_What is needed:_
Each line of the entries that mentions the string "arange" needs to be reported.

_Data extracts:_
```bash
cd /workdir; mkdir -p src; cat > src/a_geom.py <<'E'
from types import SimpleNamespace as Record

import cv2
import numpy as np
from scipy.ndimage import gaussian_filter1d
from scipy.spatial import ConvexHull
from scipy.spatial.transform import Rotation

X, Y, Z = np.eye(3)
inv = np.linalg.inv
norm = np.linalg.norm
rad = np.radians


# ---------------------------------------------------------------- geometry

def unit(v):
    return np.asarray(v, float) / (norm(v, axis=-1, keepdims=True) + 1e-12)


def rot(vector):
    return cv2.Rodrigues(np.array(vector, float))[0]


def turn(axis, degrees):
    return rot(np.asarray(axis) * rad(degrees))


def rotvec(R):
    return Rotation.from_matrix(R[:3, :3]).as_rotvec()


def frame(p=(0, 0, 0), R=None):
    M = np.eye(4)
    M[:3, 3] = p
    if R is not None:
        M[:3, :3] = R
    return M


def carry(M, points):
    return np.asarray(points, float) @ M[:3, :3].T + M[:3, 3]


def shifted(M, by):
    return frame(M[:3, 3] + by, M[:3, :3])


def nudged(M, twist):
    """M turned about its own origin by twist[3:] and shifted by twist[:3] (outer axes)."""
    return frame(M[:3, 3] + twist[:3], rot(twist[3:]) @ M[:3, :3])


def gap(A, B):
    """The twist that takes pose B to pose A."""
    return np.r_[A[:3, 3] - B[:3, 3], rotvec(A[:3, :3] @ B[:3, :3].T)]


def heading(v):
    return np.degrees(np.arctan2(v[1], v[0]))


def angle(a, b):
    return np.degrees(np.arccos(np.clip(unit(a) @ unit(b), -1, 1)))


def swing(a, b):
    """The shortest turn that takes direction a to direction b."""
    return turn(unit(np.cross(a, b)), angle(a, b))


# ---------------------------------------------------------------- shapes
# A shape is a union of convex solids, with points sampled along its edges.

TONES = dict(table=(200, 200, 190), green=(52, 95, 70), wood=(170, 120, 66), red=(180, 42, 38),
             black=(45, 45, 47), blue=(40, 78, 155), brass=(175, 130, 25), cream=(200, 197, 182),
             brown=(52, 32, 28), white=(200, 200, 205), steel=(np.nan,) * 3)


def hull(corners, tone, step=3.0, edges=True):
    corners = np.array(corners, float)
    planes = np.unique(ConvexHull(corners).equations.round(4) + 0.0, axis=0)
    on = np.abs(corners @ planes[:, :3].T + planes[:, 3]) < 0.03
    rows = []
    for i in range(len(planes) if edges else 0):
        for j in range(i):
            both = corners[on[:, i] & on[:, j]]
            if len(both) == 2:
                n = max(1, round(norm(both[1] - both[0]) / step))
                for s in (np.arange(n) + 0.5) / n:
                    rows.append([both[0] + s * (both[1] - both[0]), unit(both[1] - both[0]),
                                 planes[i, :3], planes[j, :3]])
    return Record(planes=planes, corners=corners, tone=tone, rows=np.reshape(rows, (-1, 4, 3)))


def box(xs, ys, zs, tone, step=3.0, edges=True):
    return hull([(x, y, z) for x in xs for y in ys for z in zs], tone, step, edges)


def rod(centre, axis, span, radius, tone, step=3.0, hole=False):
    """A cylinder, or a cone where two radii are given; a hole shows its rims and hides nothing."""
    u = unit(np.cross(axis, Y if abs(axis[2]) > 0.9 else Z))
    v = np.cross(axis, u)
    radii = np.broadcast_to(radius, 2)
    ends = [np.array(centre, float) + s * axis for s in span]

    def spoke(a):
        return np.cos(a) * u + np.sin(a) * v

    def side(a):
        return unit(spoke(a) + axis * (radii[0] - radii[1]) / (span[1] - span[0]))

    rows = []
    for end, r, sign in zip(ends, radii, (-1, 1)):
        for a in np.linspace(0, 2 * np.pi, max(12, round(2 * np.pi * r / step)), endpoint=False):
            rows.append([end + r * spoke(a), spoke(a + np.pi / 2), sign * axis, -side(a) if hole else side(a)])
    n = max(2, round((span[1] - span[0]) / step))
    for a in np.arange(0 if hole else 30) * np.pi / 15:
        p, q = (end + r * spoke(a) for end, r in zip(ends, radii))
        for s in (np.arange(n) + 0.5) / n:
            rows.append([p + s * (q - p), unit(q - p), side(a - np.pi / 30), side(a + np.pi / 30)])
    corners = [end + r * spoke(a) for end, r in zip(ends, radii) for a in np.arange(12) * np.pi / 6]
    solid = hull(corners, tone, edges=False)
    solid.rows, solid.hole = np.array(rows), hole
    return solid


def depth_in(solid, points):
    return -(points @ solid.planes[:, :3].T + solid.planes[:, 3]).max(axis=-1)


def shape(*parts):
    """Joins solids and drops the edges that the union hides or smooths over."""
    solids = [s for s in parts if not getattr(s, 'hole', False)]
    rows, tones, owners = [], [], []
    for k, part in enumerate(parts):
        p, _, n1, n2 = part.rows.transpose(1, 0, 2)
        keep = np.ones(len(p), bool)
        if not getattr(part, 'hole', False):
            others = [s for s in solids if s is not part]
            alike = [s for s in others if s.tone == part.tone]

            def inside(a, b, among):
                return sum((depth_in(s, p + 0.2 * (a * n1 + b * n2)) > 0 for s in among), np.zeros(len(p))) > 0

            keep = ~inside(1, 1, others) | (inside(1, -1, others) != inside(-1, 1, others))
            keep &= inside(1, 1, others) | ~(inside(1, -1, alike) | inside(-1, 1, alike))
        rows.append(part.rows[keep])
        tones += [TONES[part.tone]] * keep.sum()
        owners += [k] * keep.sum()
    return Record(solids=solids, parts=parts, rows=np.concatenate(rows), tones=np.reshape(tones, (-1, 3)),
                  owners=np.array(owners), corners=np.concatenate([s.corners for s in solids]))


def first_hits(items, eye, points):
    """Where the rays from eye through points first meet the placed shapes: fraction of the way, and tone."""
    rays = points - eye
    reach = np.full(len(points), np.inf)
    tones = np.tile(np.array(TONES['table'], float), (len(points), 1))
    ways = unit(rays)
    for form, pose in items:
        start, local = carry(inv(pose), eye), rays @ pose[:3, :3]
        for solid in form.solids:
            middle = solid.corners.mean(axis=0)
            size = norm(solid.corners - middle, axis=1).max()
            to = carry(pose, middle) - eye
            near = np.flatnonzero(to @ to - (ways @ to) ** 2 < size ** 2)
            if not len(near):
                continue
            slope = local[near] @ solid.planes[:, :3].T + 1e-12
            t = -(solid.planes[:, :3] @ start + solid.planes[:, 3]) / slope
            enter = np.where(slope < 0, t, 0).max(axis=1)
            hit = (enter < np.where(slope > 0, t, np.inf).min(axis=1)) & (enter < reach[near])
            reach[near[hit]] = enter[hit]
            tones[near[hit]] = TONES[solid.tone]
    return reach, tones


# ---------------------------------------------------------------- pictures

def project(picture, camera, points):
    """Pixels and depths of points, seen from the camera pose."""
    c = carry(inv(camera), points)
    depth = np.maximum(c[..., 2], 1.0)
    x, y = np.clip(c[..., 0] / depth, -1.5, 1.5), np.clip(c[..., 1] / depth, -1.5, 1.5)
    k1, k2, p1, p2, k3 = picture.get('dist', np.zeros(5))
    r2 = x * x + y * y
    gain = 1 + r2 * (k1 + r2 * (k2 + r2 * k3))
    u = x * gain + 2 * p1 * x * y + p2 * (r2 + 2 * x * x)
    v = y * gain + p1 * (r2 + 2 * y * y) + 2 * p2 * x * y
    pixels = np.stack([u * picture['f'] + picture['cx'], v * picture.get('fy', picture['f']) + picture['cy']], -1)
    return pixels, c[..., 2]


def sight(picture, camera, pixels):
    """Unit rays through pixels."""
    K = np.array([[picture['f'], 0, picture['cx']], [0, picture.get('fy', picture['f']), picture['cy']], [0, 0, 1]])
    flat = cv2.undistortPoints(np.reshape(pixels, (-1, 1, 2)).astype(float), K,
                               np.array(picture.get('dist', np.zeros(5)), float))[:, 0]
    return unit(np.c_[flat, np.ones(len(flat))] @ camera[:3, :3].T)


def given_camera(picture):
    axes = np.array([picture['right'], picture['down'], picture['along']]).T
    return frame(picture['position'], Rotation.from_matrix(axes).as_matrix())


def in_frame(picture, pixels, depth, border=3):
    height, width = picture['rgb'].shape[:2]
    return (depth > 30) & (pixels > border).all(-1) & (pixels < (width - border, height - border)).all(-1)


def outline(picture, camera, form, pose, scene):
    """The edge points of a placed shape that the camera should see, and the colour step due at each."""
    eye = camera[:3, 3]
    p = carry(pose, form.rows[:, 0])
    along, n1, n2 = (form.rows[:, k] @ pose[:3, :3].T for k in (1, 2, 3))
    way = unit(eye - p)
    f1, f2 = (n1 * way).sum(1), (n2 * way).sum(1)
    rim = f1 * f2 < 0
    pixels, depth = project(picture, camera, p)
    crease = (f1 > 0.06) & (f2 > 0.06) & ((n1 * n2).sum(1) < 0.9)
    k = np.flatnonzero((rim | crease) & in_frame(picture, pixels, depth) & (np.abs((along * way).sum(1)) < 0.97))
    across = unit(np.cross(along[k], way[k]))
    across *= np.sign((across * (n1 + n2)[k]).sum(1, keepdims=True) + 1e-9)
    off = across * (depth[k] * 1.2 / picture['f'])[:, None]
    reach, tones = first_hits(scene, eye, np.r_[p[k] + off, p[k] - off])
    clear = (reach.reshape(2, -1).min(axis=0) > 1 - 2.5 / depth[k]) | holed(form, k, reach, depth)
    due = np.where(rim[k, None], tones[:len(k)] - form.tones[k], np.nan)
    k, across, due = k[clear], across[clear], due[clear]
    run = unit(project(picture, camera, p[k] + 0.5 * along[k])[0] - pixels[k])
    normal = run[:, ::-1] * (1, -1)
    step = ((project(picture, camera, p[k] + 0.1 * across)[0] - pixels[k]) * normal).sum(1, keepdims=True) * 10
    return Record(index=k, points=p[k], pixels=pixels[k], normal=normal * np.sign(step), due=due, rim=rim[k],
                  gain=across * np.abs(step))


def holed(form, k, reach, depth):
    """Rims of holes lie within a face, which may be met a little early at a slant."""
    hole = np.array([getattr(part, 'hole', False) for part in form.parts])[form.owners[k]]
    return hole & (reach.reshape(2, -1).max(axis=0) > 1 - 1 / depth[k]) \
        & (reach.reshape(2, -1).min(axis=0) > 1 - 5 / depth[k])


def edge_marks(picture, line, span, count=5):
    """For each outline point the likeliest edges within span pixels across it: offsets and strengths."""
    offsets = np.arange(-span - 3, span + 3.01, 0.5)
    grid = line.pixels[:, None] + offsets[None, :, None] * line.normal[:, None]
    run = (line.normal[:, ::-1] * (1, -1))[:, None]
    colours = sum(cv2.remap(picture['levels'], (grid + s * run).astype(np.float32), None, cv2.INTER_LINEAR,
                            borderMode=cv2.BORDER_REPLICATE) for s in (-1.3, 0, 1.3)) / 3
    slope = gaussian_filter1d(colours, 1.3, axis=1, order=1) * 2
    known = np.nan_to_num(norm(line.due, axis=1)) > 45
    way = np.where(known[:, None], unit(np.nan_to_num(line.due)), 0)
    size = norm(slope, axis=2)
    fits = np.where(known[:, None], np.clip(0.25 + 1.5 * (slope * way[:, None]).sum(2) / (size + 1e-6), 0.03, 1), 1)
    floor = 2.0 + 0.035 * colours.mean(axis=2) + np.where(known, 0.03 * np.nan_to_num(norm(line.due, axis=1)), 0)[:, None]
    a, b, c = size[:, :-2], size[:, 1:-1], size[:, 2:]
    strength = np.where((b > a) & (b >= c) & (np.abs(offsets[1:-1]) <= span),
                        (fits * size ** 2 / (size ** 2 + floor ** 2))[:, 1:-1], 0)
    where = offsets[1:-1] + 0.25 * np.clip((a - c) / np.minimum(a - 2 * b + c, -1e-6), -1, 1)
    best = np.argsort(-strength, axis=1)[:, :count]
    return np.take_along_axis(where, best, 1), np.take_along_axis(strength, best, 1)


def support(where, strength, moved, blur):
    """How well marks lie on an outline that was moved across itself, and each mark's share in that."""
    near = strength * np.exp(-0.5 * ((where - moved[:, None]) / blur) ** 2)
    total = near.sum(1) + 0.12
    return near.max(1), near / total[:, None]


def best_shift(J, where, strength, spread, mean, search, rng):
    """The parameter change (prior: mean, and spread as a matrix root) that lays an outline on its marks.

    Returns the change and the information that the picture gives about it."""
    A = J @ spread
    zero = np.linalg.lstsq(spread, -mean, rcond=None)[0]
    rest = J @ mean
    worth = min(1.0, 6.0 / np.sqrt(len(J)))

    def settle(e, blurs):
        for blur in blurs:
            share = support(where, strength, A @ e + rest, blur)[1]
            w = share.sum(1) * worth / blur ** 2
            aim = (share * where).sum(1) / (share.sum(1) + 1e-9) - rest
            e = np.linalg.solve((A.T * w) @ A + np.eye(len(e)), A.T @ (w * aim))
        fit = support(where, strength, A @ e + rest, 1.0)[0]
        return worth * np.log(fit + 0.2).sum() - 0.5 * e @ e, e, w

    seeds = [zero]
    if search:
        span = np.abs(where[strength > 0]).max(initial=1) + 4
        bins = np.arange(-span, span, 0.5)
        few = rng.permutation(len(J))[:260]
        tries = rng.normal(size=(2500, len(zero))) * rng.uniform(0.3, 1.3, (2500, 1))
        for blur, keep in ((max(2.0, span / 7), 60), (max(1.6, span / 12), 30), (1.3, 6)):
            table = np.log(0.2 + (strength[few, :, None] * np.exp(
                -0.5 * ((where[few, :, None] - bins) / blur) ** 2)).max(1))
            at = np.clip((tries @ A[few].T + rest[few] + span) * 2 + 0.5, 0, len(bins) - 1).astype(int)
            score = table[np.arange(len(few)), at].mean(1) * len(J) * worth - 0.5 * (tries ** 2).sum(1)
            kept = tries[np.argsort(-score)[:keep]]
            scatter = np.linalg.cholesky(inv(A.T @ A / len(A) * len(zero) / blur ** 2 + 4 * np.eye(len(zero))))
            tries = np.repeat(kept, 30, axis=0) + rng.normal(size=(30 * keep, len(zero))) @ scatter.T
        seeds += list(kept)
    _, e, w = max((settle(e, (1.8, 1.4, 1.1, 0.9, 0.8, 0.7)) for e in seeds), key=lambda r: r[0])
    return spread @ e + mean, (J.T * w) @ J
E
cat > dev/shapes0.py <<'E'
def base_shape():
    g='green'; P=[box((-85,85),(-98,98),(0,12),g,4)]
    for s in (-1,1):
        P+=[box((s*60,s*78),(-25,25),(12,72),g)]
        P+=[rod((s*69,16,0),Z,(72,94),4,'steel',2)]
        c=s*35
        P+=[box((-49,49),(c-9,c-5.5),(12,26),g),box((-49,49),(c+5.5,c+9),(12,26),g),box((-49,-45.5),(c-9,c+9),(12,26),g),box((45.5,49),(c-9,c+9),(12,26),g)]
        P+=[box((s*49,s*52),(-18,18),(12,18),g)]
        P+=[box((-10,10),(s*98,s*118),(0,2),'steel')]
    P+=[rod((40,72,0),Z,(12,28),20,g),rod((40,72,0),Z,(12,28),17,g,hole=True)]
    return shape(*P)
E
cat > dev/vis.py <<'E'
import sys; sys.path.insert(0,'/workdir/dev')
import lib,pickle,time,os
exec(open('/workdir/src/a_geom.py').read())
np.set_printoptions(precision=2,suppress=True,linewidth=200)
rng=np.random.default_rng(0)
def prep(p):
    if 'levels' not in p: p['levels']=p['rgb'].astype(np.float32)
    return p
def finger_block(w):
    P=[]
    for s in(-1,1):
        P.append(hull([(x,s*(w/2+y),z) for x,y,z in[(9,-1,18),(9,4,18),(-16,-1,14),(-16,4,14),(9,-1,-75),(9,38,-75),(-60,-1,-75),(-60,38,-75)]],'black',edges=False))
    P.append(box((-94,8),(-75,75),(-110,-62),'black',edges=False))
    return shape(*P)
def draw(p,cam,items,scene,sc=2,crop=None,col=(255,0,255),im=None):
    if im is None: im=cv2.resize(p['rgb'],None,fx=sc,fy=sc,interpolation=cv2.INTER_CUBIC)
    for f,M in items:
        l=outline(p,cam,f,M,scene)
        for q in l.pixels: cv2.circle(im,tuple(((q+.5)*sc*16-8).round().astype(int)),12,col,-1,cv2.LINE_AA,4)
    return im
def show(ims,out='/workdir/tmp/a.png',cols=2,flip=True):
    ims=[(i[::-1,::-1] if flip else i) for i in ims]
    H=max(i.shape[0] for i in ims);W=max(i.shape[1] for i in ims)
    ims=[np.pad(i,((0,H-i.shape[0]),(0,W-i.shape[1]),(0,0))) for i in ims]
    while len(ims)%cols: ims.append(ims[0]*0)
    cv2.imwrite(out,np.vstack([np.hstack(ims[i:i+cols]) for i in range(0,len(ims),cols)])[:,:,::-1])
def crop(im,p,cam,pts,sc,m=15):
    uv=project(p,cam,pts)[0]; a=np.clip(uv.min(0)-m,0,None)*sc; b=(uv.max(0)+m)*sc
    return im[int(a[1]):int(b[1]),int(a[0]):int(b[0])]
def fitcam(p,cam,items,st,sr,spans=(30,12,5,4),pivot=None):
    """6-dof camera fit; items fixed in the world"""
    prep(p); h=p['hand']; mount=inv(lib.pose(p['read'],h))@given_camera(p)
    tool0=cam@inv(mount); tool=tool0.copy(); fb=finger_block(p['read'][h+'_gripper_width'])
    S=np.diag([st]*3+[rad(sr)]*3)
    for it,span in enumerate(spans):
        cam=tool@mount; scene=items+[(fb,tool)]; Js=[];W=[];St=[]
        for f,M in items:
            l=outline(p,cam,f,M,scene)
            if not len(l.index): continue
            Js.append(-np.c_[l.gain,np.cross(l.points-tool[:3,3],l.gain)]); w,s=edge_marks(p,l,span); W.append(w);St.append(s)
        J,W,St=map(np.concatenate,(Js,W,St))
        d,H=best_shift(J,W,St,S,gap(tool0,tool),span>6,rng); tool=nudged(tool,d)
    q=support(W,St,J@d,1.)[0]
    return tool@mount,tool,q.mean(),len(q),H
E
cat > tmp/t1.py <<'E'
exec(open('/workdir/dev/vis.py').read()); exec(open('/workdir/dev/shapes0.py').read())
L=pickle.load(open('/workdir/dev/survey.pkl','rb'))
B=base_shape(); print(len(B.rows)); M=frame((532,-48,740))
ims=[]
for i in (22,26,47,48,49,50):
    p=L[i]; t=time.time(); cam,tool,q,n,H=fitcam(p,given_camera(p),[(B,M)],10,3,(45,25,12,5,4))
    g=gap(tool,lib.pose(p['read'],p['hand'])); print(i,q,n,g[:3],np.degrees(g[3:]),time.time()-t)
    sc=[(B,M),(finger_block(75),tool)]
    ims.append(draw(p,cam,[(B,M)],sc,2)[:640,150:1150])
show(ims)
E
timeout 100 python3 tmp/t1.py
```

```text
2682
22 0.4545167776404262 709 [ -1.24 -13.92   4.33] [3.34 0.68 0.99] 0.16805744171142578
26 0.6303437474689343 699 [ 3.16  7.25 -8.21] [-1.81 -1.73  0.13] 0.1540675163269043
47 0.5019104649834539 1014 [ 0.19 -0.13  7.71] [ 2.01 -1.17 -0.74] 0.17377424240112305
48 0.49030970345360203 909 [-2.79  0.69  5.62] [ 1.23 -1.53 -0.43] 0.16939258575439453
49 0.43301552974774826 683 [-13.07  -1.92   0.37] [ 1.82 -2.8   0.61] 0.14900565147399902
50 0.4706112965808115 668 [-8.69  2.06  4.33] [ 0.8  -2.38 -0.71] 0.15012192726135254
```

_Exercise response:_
                for s in (np.arange(n) + 0.5) / n:
    for a in np.arange(0 if hole else 30) * np.pi / 15:
        for s in (np.arange(n) + 0.5) / n:
    corners = [end + r * spoke(a) for end, r in zip(ends, radii) for a in np.arange(12) * np.pi / 6]
    offsets = np.arange(-span - 3, span + 3.01, 0.5)
        bins = np.arange(-span, span, 0.5)
            score = table[np.arange(len(few)), at].mean(1) * len(J) * worth - 0.5 * (tries ** 2).sum(1)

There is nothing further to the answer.